The Government doesn’t just need an exit plan, it needs a strategy for recovery – and future resilience
Adam Lent, Director of the New Local Government Network, says we urgently need a post-pandemic recovery strategy for the public as well as the private sector.
While the UK struggles to get its head around a lockdown exit plan, the EU is already close to initiating a €1.5 trillion post-pandemic recovery fund. Similarly, Joe Biden has demanded a massive recovery strategy for the USA.
Despite our tardiness, a recovery plan for the UK is vital and urgent because it is increasingly clear that there will be no rapid economic bounce back from this pandemic. Leaving aside the ongoing fears of a new spike in cases and consequent restrictions, we will emerge into a world where many businesses and charities will have gone bust and hundreds of thousands of jobs will have disappeared. With confidence consequently low, investment in the economy is likely to be very slow to return. There will also be a huge wave of demand hitting already very stretched public services with all the family crises, health conditions and evictions which have been artificially deferred until after the lockdown.

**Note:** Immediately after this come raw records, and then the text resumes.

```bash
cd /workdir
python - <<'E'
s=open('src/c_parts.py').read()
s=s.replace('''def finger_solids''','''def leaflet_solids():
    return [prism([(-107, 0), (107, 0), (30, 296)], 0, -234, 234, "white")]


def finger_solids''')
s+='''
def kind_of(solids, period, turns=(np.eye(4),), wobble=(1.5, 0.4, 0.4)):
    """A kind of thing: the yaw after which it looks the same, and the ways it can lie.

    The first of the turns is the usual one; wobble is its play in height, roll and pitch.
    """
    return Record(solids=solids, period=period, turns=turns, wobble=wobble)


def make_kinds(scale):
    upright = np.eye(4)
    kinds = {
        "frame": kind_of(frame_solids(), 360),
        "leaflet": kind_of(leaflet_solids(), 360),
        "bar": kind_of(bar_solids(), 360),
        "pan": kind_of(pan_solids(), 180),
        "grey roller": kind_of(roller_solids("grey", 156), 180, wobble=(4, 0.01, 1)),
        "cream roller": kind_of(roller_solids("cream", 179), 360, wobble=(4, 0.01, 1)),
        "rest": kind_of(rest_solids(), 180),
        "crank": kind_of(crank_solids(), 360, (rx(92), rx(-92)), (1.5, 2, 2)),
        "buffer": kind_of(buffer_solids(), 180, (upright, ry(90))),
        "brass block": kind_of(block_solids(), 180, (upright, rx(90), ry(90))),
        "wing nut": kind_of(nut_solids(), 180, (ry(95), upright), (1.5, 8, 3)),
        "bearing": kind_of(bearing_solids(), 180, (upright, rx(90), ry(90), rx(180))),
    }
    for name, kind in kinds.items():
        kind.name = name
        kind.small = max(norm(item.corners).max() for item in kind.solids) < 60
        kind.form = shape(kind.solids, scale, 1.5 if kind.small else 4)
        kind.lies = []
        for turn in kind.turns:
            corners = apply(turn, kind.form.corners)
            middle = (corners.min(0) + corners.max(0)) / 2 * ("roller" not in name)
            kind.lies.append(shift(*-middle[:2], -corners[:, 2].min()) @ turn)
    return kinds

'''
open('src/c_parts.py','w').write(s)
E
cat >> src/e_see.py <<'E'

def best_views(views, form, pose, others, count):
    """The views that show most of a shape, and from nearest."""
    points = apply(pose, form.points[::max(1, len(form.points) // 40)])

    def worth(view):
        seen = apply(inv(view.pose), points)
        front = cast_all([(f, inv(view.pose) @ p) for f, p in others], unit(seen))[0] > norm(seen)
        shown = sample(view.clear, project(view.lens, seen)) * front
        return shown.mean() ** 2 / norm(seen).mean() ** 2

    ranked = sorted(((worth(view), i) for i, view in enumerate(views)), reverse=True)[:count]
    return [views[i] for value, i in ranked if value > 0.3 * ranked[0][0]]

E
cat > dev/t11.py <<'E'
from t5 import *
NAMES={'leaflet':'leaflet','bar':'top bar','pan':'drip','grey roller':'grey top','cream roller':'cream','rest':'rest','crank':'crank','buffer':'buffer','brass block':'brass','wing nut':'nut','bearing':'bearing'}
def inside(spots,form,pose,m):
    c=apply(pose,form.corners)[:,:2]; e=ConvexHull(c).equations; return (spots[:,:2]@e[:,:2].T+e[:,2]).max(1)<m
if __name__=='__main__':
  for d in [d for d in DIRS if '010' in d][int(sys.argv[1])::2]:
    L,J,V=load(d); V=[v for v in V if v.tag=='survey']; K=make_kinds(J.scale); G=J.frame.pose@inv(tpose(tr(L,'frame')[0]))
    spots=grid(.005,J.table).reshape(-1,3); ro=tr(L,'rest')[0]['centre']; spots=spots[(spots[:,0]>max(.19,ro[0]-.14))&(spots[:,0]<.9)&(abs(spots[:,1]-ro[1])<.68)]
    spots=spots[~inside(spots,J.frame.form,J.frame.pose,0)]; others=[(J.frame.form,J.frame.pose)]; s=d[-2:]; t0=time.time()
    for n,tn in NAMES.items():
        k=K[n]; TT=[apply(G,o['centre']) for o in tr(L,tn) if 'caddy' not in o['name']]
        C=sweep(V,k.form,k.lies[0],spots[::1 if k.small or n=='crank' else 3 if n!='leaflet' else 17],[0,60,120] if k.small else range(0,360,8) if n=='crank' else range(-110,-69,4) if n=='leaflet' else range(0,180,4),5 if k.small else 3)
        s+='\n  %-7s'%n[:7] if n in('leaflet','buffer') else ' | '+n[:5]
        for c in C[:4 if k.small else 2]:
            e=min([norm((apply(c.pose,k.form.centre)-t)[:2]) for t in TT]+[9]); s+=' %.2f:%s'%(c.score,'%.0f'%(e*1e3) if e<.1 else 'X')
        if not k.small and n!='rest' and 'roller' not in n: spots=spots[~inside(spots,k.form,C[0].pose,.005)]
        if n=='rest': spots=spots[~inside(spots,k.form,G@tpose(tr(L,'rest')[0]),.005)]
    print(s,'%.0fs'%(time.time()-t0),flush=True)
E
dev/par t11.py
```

No responsible Government can wash its hands of this challenge. There is no free market or austerity solution to the longer-term effects of this crisis that avoids a huge human and economic cost, a cost which could well lead to a political backlash that will dwarf the toxic populism of the last decade.
Such a plan will need to show investors and the general public that while corona-induced uncertainty remains, the Government and the Bank of England will do what is required to get the economy motoring again. That will mean major investment, loan guarantees and ultra-dovish (or supportive) monetary policy for the private sector. But it will also require cast-iron assurances that the necessary funding is there to keep public services going.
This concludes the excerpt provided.